Giving one's life to the cause of Islam and Iran. Guarding the revolution's Islamic standards

Willingness to be a martyr is strong among Iranians. The call to fight injustices inspired many to revolt in 1979 and still drives them in the war against Iraq. There is no shortage of volunteers for the cause of Islam and many Iranians join the Revolutionary Guard to serve Khomeini and country. Few Iranians can escape slight feelings of apprehension when the bright yellow Nissan patrol wagons of the Pasdaran drive by.

The strict-looking young men patrolling the streets have the power to arrest anyone they feel is out of line with the government's Islamic standards. Even the police are not able to question the actions of the Pasdaran, or Revolutionary Guards.

Besides being ``guardians of social morality,'' the Pasdaran are responsible for both internal and external state security. Some Iranians call them ``Khomeini's private army.''

Domestically, they are a parallel but much more powerful force than the police. Armed with assault rifles, they patrol the streets of every town and village in Iran from bases called komitehs (from the French pronunciation of the word committee).

The military arm, the Islamic Revolutionary Guard Corps, directs and has at times participated in the human-wave attacks in Iran's war against Iraq. These attacks are mostly carried out by the Basij, or militia, who are generally volunteers recruited from rural areas.

The Pasdaran became institutionalized from the local vigilante squads that sprang up after Iran's 1979 revolution, when the Shah was ousted.

The Pasdaran now have their own ministry, which reports directly to Ayatollah Ruhollah Khomeini, Iran's religious leader to whom the Constitution has granted supreme authority. One American expert on the Middle East estimates the Pasdaran forces number more than 250,000.

Both branches of Pasdaran are made up strictly of volunteers who are motivated by a deep religious and patriotic sense.

``I had wanted to study medicine, but it was too expensive,'' says one civil Pasdar in Bandar Abbas.

``After the war started, I felt I should do something for my country so I joined the Pasdaran instead, to serve either here or at the front.''

Most of these volunteers are between 16 and 24 or 45 and 60. Fewer are between 25 and 45, because most people of that age group are tied down by family and job responsibilities.

Many stories circulate both in Iran and in the Western press about harsh treatment of Iranian citizens, especially women, by the Pasdaran.

News stories have played up relatively isolated incidents, giving the impression that women are slapped or beaten regularly by Pasdaran and Hizbullahis (strongly religious citizens).

However, in three months of travel throughout Iran I encountered only one person with a first-hand account to back this up. This was a young woman who claimed she was hit over the head with a rifle by a Pasdar for wearing makeup.

Other women reported that they were given only a reprimand for similar offenses. If they retorted angrily to the Pasdar who had apprehended them, they were at worst taken to the komiteh office.
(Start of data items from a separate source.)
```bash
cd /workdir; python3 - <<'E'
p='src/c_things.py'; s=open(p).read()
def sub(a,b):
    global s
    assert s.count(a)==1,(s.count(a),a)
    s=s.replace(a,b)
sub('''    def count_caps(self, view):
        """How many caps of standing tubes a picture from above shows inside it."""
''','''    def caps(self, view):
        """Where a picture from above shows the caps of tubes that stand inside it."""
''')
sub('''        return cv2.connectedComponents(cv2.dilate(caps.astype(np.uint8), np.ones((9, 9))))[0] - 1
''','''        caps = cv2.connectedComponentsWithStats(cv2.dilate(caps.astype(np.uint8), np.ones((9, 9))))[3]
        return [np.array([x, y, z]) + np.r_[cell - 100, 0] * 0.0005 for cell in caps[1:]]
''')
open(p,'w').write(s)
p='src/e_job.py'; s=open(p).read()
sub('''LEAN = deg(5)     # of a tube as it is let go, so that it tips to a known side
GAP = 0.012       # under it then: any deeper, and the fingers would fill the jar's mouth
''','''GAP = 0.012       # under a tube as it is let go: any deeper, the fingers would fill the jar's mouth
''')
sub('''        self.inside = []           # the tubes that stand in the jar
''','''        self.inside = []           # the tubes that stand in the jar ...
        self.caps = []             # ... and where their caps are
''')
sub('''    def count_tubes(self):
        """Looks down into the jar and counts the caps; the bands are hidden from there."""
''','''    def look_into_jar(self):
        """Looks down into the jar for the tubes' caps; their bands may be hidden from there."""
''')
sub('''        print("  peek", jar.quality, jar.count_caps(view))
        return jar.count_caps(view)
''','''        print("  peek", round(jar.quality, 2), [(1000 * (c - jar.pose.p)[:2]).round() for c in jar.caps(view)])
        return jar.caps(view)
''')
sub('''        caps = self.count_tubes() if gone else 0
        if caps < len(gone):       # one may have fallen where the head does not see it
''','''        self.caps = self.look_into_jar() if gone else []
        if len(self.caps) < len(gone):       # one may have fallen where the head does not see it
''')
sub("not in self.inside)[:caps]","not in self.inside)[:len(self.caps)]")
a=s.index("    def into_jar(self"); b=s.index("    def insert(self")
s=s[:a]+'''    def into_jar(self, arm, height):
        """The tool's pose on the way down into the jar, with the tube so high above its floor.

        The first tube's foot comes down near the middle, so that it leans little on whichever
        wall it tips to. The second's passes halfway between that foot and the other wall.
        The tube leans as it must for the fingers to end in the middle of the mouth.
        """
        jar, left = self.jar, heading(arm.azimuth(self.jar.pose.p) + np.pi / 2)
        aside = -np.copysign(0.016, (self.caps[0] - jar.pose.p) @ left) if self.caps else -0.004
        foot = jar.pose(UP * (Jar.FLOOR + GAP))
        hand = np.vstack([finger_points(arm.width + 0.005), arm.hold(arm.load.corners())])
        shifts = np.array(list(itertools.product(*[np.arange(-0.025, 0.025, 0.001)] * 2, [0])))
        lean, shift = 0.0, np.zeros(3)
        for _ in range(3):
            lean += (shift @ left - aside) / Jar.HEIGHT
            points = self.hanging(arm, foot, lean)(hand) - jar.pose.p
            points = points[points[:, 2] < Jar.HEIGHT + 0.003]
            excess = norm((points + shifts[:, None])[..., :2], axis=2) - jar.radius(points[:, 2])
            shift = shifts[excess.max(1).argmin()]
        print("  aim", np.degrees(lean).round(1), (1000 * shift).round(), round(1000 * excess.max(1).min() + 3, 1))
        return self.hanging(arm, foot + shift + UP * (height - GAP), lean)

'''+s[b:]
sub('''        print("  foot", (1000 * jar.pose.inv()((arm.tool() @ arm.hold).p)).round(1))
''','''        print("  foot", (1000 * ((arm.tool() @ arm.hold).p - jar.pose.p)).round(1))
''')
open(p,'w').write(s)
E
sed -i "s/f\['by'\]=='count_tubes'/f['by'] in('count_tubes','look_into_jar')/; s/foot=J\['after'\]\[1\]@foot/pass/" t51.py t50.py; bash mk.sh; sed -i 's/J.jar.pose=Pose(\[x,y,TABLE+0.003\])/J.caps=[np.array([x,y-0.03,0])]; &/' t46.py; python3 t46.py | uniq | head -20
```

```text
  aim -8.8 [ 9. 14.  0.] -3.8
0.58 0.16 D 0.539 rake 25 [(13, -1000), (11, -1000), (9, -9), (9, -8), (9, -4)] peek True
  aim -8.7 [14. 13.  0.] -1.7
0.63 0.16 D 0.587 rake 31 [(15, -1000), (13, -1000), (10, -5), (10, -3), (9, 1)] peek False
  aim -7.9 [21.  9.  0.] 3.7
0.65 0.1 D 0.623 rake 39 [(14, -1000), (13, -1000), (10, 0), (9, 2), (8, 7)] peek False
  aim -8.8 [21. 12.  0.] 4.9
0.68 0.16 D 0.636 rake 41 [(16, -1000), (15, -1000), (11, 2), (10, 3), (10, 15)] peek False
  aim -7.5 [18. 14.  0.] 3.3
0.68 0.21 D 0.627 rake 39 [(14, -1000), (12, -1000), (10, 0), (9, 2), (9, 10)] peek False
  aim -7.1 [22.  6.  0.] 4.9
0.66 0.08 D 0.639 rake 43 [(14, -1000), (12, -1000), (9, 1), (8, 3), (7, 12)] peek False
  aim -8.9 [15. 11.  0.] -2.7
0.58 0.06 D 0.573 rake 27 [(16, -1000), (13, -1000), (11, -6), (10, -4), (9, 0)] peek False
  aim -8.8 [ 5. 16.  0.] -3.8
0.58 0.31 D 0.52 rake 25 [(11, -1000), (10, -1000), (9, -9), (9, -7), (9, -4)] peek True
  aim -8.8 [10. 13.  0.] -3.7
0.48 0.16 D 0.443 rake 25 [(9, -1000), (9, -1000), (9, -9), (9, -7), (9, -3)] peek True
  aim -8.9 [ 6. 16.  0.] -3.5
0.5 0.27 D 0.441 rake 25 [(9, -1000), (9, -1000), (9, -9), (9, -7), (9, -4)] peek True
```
There they were admonished to observe the Islamic dress code more carefully, handed a book on the subject, and released.

There can be inconveniences at times, however.

One woman in her mid-30s was accosted on the street by Pasdaran who didn't believe the man with her was her 20-year-old son until they produced their ID cards.

The Pasdaran I encountered in my travels were polite and helpful. Despite being so obviously a foreigner, I was never even questioned at the numerous checkpoints for intercity buses or as I walked on the streets of cities and towns.

Even some Iranians living abroad have the impression that an atmosphere of terror reigns inside the country.

``From reading the American newspapers, I thought that people were getting shot in the streets,'' says one young Iranian who studied in the US for five years.

When he returned to Iran six months ago, he says, ``[I] was so nervous I didn't go outside my house for three weeks. But my sister laughed at me and said, `What's the matter with you? Things are normal here now.' ''

After several years of postrevolutionary chaos, the Pasdaran seem to have asserted enough control in Iran to ensure a secure atmosphere.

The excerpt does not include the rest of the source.